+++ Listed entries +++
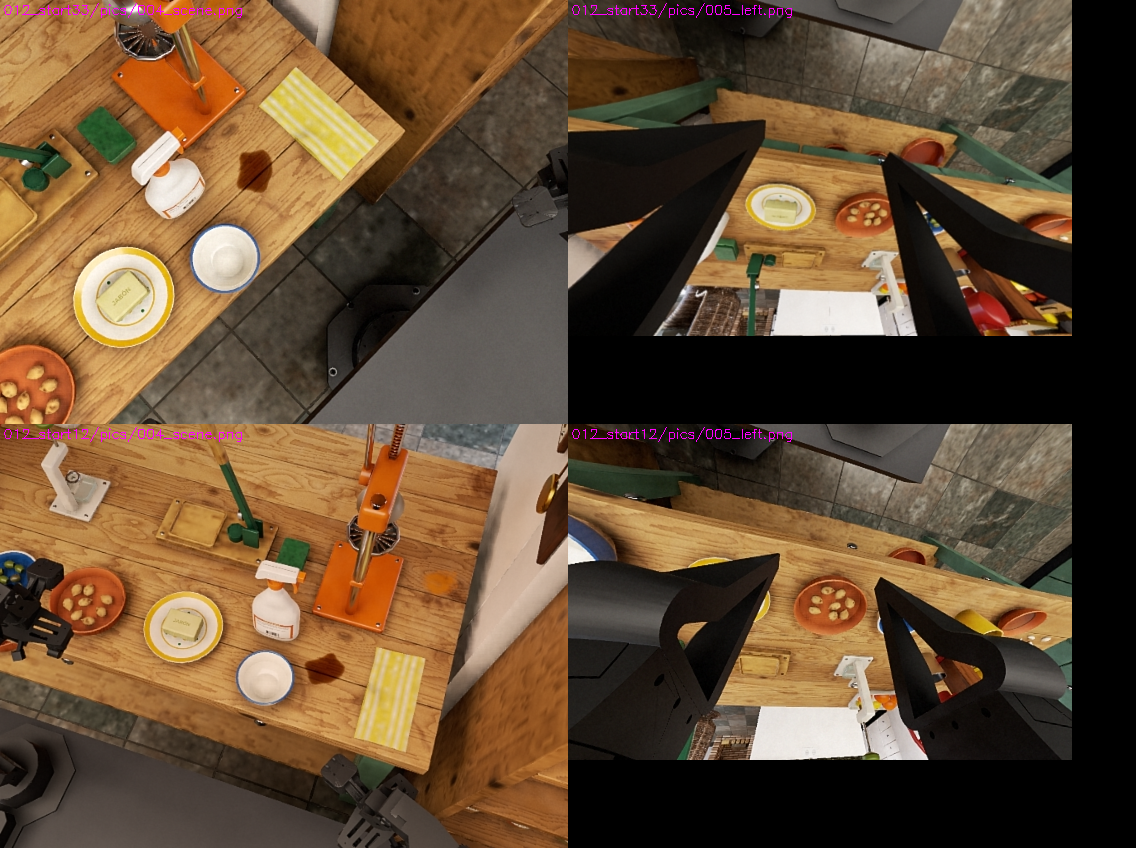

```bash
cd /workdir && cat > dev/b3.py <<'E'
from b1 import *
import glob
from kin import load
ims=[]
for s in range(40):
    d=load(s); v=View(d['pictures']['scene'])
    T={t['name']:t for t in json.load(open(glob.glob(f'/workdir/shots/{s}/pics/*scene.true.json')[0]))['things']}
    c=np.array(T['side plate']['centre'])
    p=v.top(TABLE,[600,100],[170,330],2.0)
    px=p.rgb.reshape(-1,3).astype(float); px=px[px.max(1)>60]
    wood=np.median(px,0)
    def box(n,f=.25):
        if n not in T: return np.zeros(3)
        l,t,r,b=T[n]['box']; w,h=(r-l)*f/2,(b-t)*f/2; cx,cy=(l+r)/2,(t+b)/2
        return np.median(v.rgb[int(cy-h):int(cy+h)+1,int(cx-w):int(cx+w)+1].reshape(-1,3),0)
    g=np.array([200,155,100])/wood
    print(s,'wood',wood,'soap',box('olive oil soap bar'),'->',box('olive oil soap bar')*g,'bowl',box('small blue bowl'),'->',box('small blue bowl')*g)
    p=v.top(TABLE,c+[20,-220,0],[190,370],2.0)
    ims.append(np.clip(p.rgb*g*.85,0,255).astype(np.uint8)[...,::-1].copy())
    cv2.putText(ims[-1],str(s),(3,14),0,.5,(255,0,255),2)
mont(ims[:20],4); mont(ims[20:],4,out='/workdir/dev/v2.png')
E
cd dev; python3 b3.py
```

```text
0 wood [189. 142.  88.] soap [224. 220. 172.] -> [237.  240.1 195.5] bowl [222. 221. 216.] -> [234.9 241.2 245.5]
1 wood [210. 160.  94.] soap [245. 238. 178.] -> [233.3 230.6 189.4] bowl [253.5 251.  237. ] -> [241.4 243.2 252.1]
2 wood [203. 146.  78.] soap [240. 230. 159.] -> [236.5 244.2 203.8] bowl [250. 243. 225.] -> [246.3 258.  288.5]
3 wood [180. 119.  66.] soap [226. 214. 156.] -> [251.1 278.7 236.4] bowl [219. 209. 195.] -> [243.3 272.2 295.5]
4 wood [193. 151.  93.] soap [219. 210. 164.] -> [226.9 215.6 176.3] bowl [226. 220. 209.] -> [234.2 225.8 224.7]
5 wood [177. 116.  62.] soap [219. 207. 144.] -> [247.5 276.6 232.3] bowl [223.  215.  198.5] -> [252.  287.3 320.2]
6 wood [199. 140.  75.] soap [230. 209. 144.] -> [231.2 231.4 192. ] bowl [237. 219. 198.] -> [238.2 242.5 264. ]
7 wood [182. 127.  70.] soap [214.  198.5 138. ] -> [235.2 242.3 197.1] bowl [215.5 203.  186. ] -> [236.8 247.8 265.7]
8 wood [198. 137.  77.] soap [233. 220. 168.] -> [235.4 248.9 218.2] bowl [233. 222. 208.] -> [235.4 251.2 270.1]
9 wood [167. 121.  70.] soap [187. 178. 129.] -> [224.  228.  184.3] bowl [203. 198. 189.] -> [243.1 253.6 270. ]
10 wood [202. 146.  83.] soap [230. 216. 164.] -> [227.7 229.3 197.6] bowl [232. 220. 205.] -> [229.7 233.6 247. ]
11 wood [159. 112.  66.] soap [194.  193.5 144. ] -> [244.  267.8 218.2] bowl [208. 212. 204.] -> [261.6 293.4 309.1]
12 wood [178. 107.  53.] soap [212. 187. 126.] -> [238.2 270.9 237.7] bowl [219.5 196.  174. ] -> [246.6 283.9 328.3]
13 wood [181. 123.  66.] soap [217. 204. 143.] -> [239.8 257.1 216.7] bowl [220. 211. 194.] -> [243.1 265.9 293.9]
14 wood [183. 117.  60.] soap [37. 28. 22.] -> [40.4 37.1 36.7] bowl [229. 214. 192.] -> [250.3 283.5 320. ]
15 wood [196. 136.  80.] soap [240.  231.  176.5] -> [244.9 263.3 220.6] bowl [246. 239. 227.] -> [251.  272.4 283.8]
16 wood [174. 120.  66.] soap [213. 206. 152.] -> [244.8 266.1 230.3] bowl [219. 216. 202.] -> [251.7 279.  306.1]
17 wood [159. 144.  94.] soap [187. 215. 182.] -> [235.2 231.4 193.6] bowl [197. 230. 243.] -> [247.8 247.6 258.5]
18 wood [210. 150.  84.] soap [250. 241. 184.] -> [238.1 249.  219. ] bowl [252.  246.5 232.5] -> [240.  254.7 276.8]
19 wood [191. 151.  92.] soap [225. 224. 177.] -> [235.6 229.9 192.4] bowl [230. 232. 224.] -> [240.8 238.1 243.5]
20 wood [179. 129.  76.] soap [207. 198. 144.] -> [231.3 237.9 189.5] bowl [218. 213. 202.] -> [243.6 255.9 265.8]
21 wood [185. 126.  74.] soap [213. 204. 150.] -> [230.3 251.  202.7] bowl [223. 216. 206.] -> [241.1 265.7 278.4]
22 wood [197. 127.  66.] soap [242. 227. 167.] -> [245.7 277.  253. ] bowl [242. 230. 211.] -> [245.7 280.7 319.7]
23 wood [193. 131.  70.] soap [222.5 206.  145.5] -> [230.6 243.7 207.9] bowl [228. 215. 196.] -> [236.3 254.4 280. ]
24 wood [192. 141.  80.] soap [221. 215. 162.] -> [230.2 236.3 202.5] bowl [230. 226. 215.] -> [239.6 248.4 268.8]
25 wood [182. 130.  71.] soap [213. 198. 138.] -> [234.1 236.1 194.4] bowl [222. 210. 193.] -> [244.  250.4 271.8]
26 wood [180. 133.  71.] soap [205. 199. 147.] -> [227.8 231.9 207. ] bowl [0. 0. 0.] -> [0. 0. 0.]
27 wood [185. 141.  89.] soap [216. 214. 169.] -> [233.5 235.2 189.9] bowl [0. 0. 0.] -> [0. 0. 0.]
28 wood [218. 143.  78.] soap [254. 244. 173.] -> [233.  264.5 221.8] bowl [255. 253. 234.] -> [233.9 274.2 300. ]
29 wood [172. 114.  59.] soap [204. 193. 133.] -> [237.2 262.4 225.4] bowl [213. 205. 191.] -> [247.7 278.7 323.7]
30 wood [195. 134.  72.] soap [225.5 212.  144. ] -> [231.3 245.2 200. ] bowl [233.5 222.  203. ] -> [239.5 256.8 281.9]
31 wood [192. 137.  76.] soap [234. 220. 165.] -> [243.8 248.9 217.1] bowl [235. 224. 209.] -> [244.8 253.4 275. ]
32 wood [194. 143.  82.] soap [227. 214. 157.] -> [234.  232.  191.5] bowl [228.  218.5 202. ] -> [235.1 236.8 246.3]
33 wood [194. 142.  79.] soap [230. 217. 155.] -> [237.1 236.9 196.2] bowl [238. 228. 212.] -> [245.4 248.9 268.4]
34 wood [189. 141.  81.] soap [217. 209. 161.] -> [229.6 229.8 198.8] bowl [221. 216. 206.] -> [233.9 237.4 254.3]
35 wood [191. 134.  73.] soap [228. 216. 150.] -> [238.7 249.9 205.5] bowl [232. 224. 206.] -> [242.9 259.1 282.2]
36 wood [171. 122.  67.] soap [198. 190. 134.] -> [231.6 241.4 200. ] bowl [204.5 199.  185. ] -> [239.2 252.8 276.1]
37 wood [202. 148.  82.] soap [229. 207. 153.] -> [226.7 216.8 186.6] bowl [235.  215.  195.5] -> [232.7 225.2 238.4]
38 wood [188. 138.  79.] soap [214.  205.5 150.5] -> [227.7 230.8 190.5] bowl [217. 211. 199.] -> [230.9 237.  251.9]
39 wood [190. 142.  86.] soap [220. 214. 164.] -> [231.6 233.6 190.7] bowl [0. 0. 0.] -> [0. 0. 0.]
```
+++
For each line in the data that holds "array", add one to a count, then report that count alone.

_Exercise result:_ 2